I wanted to be able to showcase my apps. It’s morphed to doing app and software reviews for others as well – which is even better (because frankly I can’t make quality apps fast enough to make a blog interesting and I’m not interested in making lesser quality apps).
But…If I’m truly honest with myself (and that’s hard when I want to be reticent and self-depreciating), it’s also because I didn’t want to be “just another SLP Blogger.” I have often said one of my long-term goals is to walk across the stage at ASHA while I receive Honors or Fellow or whatever recognition from my peers. (yes, I put it out there! I think I’m even blushing now). My first ASHA (2008, Chicago) I watched the awards ceremony and I knew that one day I would be on that stage (well…maybe not THAT stage, but you know what I mean).

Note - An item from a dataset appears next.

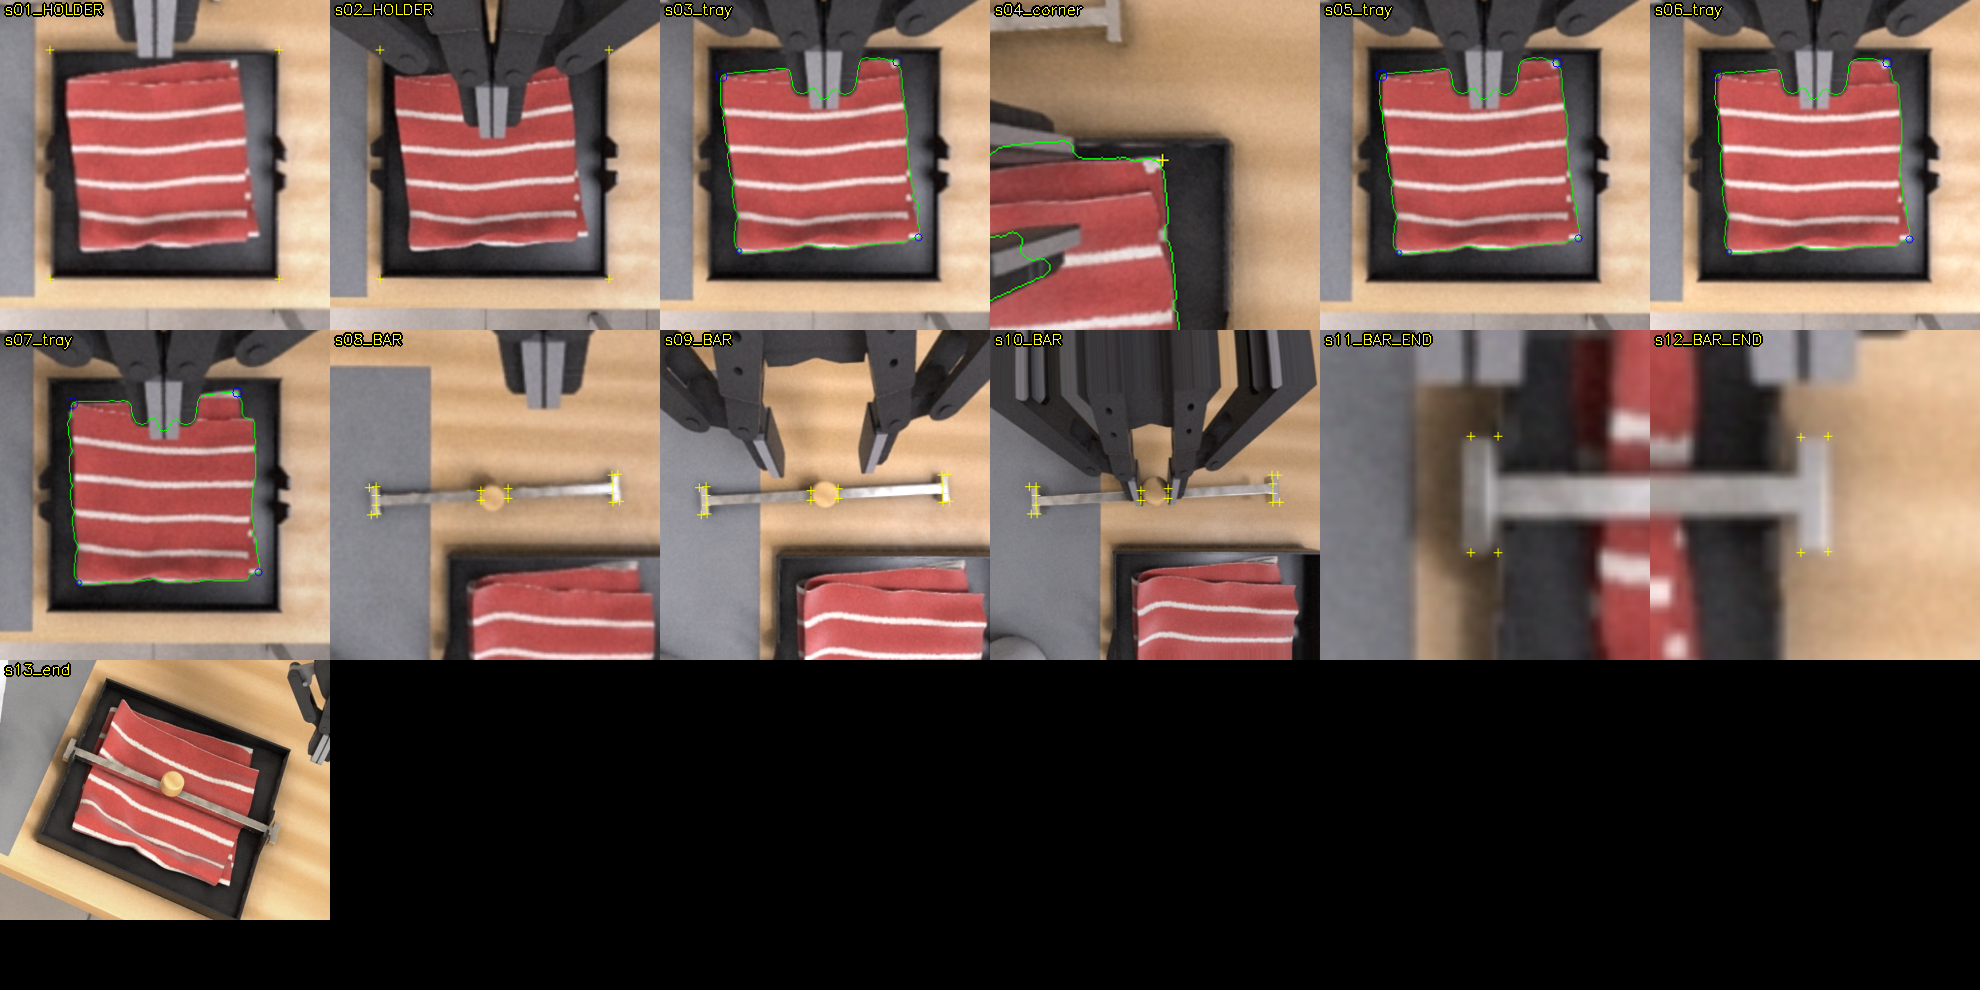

When I look even deeper at WHY I wanted that recognition, I realized I wasn’t craving empty accolades and pats on the back. I want to make a difference to our field. Those awardees have made huge differences in our field, that’s why they are being honored. One of the best things about our career choice is that we make a lifelong difference in the lives of our clients – whether we work in early intervention, schools, hospitals, babies, teens, adults…it doesn’t matter. WE make a difference for them and their families. That gives me an incredible sense of satisfaction, I almost feel guilty going to work in the mornings because I do it for me almost as much as for the kids. I want to make that same difference in the career (artic therapy anyone? I didn’t think so!).
Some of my posts are geared that way. When I blog about my pet peeves (being called a speech teacher is one of them!) it’s a bit selfish, but then I hear so many others feel the same way – and the arguments that support being called a teacher, and it makes me think…it gives me food for thought.
When I’m on twitter or Facebook and I we have the caseload discussion (again) and it rears its ugly head that unless WE do something to change things will never get better for us or our clients, I’m moved to rant…err…blog…If my words get even one person to become more active in their association and make a move toward change, I’ve accomplished something.
So I guess…in reality, my desire to blog is purely selfish. I had never thought of it that way before…but there you have it. My blog is one way that I’m trying to make a difference in the field (that sounds a bit better doesn’t it?).
So things I’ve considered blogging about?
- Online communities – why we should join them (although this has been published in the Leader Live so I’m not anymore)
- The whole bruhaha over who diagnosis what
- CAS
- (C)APD
- Developmental Norms (and how idiotic artic norms are)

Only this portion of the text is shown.